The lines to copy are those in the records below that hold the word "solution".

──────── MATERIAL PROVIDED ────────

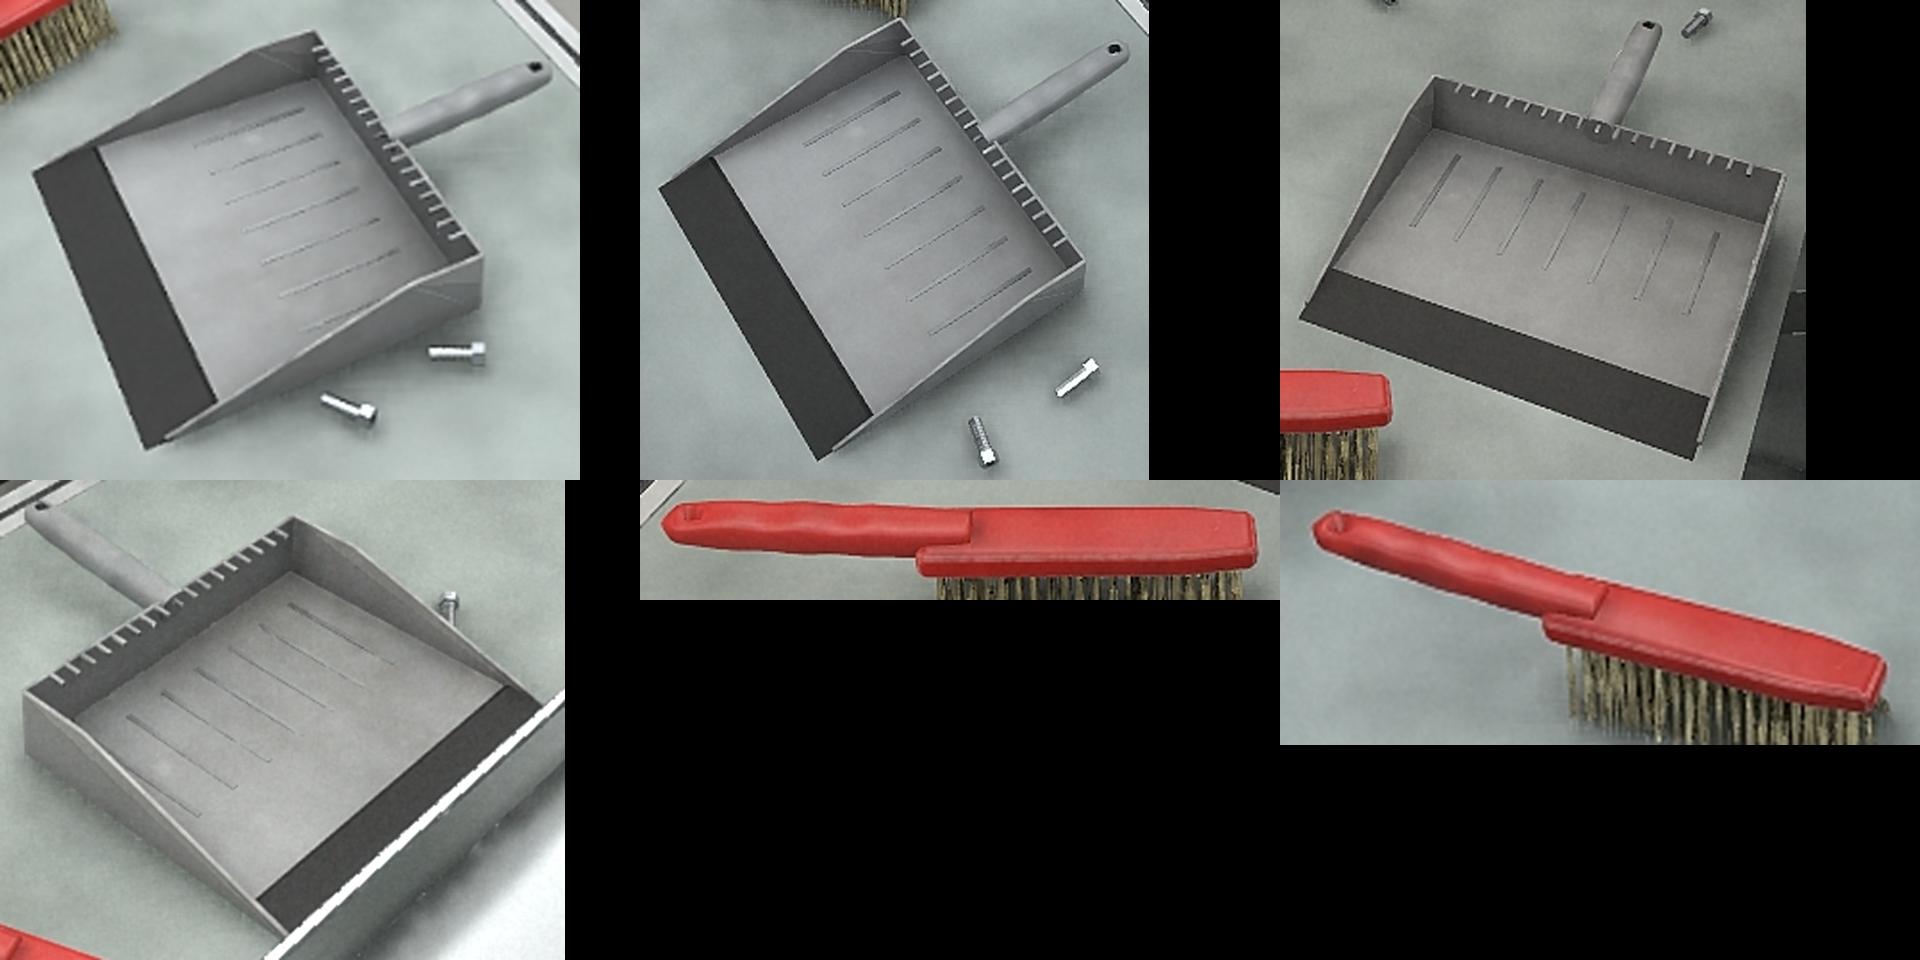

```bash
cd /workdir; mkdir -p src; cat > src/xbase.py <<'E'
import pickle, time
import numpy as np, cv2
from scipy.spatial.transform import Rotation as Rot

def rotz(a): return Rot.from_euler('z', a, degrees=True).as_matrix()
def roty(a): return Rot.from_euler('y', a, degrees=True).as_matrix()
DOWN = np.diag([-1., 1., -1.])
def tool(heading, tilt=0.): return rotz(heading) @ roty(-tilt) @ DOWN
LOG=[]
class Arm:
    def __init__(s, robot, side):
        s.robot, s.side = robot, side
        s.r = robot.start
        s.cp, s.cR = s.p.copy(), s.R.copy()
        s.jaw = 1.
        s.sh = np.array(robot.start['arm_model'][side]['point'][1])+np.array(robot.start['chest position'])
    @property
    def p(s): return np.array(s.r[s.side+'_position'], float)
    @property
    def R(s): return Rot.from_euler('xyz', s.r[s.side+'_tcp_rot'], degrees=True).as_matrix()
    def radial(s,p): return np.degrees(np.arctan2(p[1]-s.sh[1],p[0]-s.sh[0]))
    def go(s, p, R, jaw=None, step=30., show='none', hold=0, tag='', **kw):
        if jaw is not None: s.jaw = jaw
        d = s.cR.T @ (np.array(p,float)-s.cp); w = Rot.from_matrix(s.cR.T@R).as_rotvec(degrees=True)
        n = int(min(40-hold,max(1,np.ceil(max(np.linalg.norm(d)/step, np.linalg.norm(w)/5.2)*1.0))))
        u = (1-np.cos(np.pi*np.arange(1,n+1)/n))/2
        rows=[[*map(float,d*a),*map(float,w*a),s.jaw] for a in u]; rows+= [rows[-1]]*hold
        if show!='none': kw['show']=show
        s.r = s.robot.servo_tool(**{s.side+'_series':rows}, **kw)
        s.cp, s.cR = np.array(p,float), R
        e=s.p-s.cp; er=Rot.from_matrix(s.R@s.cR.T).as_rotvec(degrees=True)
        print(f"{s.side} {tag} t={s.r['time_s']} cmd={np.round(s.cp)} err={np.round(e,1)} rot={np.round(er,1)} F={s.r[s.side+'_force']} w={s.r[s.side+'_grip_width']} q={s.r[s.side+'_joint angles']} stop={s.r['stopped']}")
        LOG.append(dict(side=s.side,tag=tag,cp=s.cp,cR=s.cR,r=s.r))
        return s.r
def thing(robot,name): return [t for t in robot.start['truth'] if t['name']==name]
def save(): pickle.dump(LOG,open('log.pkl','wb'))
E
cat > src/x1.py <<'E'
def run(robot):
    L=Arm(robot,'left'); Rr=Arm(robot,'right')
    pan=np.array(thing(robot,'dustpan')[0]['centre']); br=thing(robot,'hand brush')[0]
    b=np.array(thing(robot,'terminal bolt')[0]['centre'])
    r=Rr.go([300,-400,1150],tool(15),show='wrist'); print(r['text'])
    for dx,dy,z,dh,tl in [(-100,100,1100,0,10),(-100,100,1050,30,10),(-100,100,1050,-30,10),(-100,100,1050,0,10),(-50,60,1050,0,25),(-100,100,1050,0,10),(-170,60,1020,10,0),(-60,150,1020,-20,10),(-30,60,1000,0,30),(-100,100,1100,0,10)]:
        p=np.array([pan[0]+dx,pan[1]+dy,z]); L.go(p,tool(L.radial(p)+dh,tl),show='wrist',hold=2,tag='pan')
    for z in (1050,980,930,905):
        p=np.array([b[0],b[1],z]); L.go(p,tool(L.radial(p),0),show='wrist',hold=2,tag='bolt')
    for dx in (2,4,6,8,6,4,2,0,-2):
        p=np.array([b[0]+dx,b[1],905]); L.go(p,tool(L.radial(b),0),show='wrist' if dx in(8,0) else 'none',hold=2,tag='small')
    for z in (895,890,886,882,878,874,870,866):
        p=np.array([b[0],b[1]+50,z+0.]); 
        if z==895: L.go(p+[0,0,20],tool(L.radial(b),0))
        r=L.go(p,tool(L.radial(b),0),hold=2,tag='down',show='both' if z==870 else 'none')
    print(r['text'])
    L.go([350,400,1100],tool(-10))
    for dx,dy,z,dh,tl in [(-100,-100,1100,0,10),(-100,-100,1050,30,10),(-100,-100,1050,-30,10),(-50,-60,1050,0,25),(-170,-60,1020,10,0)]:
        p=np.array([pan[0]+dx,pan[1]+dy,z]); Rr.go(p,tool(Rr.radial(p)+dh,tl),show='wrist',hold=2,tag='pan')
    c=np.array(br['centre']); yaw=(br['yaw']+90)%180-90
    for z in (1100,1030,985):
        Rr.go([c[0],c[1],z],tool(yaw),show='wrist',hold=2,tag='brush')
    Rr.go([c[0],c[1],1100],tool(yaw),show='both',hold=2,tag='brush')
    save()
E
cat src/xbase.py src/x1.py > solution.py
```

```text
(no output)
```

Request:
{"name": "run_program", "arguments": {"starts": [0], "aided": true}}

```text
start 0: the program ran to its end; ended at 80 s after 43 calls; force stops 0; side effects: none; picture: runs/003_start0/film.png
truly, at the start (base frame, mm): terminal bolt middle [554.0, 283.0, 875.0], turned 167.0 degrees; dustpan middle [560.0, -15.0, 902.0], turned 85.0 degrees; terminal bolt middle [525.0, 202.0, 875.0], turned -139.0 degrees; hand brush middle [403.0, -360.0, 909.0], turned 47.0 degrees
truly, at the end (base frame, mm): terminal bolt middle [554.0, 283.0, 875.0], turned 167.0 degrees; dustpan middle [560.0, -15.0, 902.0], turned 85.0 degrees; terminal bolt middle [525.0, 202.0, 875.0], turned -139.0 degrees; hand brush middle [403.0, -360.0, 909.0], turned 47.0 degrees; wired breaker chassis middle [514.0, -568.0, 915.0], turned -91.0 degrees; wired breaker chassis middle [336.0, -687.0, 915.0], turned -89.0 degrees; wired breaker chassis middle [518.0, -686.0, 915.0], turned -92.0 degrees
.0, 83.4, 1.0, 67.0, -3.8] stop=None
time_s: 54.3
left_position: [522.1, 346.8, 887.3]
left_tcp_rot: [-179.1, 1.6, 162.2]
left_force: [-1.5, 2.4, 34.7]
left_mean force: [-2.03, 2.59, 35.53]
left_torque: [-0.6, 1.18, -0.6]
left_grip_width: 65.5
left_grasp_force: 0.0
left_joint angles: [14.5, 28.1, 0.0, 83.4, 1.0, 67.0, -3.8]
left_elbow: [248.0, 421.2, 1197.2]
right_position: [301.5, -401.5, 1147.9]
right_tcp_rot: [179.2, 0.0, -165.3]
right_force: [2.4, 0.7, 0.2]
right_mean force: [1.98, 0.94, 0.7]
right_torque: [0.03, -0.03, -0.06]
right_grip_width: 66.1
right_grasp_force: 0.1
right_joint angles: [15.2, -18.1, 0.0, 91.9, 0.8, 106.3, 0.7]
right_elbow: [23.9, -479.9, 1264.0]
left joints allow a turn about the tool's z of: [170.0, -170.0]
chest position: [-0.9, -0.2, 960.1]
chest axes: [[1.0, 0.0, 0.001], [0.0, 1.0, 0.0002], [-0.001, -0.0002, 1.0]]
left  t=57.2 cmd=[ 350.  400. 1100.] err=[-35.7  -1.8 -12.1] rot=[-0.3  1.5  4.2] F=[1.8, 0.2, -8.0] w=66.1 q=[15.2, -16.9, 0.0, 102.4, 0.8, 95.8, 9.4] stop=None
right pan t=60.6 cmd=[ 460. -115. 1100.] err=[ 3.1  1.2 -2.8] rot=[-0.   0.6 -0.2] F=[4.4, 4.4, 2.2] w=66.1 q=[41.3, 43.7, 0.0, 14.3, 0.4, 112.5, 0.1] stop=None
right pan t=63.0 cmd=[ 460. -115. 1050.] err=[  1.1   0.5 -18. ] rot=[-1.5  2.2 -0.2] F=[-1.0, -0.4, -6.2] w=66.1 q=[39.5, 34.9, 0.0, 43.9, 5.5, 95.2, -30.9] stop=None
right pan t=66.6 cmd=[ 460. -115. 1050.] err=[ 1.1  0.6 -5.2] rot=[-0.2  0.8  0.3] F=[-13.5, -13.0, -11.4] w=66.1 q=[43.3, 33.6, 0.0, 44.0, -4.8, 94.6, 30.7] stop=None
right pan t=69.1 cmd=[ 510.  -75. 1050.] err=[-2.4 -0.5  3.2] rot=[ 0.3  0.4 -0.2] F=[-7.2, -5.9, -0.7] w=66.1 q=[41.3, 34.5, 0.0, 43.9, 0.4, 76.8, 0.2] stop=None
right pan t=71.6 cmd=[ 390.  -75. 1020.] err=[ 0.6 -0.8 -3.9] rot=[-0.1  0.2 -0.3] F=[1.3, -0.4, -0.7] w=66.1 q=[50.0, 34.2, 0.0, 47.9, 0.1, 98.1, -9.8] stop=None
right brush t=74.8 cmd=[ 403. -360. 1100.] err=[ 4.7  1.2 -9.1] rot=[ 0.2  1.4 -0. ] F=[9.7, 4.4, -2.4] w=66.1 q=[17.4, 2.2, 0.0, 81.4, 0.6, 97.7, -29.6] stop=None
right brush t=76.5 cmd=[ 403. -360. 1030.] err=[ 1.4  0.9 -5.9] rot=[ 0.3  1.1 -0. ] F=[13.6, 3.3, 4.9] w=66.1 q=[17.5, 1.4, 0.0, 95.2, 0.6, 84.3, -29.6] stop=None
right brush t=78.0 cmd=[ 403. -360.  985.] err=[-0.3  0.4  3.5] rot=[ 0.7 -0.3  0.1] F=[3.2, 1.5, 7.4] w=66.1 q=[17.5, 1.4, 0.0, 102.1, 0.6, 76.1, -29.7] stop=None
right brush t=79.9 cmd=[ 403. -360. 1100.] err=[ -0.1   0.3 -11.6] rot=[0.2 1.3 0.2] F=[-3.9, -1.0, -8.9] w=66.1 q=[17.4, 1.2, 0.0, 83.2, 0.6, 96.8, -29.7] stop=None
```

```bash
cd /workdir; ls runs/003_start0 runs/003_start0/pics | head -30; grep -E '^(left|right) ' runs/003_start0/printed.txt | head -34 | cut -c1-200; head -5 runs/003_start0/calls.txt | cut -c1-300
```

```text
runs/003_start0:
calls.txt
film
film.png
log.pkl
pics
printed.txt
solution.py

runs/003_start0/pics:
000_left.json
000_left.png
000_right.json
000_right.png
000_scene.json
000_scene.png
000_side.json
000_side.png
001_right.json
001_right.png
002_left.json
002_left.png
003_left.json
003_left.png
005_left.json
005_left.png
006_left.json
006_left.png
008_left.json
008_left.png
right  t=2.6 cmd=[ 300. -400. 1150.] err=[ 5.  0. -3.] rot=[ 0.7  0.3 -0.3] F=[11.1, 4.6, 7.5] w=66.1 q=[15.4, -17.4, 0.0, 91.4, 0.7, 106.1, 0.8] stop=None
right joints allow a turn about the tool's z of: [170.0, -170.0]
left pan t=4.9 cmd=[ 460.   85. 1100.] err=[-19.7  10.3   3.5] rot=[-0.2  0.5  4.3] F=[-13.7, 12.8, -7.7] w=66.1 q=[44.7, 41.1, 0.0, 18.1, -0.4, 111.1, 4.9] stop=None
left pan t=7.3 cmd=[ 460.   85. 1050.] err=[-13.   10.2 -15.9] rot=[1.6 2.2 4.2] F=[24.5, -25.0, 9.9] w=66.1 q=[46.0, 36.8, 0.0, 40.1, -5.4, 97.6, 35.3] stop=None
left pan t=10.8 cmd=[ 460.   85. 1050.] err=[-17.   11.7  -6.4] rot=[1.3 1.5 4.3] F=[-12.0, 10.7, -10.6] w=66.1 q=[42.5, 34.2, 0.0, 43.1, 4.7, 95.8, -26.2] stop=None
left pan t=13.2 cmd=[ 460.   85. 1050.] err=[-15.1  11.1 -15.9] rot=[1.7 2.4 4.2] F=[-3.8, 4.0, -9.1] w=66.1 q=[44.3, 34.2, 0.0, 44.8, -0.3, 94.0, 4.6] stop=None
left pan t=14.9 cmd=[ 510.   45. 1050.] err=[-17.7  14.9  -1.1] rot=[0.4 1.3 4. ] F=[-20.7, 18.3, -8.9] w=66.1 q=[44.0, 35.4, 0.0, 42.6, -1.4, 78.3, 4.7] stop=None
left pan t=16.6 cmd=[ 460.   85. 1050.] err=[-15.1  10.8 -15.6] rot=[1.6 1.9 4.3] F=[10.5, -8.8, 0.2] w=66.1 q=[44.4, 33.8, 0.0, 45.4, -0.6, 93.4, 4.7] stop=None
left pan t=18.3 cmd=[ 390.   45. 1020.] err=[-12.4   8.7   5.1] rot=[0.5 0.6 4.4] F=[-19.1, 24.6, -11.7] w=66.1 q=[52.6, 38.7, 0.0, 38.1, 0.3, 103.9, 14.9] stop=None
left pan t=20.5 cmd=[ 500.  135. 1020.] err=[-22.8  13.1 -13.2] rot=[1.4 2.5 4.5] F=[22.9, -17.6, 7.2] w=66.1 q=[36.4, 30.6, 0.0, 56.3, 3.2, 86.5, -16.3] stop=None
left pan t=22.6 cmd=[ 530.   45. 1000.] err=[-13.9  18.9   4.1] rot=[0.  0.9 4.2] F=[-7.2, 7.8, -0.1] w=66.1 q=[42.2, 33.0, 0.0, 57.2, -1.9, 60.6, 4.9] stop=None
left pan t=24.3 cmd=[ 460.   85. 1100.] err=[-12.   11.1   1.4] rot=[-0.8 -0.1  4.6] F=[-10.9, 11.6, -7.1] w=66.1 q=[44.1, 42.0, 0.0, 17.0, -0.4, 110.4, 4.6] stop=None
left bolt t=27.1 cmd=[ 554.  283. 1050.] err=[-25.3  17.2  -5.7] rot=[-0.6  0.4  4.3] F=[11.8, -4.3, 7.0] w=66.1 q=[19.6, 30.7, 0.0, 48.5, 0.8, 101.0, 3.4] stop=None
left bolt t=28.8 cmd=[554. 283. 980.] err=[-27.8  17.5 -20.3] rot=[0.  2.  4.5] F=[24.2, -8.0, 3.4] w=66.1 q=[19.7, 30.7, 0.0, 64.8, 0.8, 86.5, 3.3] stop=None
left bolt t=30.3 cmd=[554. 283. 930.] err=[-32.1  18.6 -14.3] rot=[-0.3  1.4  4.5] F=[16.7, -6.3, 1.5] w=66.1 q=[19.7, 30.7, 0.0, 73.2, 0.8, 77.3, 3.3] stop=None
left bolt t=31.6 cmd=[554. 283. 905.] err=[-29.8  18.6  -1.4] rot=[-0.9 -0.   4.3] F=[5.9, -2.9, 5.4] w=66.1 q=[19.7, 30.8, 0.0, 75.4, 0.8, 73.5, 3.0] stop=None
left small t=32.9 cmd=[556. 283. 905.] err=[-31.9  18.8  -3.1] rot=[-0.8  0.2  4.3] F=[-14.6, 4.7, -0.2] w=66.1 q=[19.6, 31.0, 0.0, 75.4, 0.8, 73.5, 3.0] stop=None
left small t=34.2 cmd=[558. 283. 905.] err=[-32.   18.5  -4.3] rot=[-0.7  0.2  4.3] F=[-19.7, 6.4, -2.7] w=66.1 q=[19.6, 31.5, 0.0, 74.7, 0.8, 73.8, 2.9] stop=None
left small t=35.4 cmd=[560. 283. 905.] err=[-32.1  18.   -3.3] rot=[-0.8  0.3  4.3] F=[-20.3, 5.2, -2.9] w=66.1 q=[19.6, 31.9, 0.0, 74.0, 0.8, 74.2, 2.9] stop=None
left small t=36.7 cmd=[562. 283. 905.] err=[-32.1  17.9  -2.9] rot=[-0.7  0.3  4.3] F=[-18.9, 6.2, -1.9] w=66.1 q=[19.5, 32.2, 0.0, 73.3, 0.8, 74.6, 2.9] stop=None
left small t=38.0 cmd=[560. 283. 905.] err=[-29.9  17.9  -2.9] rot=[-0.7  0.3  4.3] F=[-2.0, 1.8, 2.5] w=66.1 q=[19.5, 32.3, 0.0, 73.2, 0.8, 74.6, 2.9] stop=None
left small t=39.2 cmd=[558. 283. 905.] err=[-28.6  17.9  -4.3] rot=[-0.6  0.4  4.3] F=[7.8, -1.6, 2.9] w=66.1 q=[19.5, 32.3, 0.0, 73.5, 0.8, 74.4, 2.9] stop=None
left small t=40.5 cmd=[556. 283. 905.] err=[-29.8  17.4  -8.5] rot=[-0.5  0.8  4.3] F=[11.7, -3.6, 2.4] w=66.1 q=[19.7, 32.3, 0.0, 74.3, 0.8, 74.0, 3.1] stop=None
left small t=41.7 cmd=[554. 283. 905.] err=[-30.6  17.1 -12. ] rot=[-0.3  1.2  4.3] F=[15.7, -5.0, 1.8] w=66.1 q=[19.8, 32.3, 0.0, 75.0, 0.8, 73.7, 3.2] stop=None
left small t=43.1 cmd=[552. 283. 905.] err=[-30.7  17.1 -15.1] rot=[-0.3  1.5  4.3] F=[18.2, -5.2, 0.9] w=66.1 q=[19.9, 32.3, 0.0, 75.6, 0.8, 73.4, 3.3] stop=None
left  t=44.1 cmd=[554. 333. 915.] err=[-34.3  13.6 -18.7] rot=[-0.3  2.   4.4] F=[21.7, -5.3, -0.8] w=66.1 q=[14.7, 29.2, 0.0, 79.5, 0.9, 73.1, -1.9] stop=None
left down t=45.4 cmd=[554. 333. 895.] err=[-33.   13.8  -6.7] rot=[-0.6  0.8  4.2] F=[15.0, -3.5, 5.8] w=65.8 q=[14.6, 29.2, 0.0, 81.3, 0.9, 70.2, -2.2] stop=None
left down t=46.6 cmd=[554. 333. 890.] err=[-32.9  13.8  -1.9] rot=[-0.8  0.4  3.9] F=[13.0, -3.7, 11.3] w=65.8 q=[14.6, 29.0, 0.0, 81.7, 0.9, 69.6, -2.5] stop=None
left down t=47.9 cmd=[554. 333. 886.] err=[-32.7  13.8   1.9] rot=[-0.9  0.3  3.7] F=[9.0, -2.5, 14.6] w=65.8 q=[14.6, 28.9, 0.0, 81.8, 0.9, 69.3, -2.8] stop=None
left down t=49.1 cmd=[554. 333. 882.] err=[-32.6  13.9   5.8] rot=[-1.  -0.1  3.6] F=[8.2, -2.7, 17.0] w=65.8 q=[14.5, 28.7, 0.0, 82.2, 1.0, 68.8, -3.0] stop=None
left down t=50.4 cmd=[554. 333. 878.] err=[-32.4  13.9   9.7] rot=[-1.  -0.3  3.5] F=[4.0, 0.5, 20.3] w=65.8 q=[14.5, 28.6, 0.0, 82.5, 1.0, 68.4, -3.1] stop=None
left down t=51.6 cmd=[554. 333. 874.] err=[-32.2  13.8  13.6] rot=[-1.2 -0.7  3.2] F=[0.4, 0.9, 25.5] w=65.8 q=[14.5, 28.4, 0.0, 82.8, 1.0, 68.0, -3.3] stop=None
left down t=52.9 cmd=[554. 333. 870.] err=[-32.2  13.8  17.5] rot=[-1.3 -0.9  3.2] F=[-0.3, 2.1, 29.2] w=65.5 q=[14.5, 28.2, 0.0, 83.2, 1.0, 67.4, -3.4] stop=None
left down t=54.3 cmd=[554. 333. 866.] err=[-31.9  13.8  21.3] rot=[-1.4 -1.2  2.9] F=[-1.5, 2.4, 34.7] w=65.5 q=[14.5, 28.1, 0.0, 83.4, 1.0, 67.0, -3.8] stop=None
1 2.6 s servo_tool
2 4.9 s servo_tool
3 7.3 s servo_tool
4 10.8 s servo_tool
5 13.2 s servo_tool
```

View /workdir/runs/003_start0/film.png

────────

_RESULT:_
cat src/xbase.py src/x1.py > solution.py
solution.py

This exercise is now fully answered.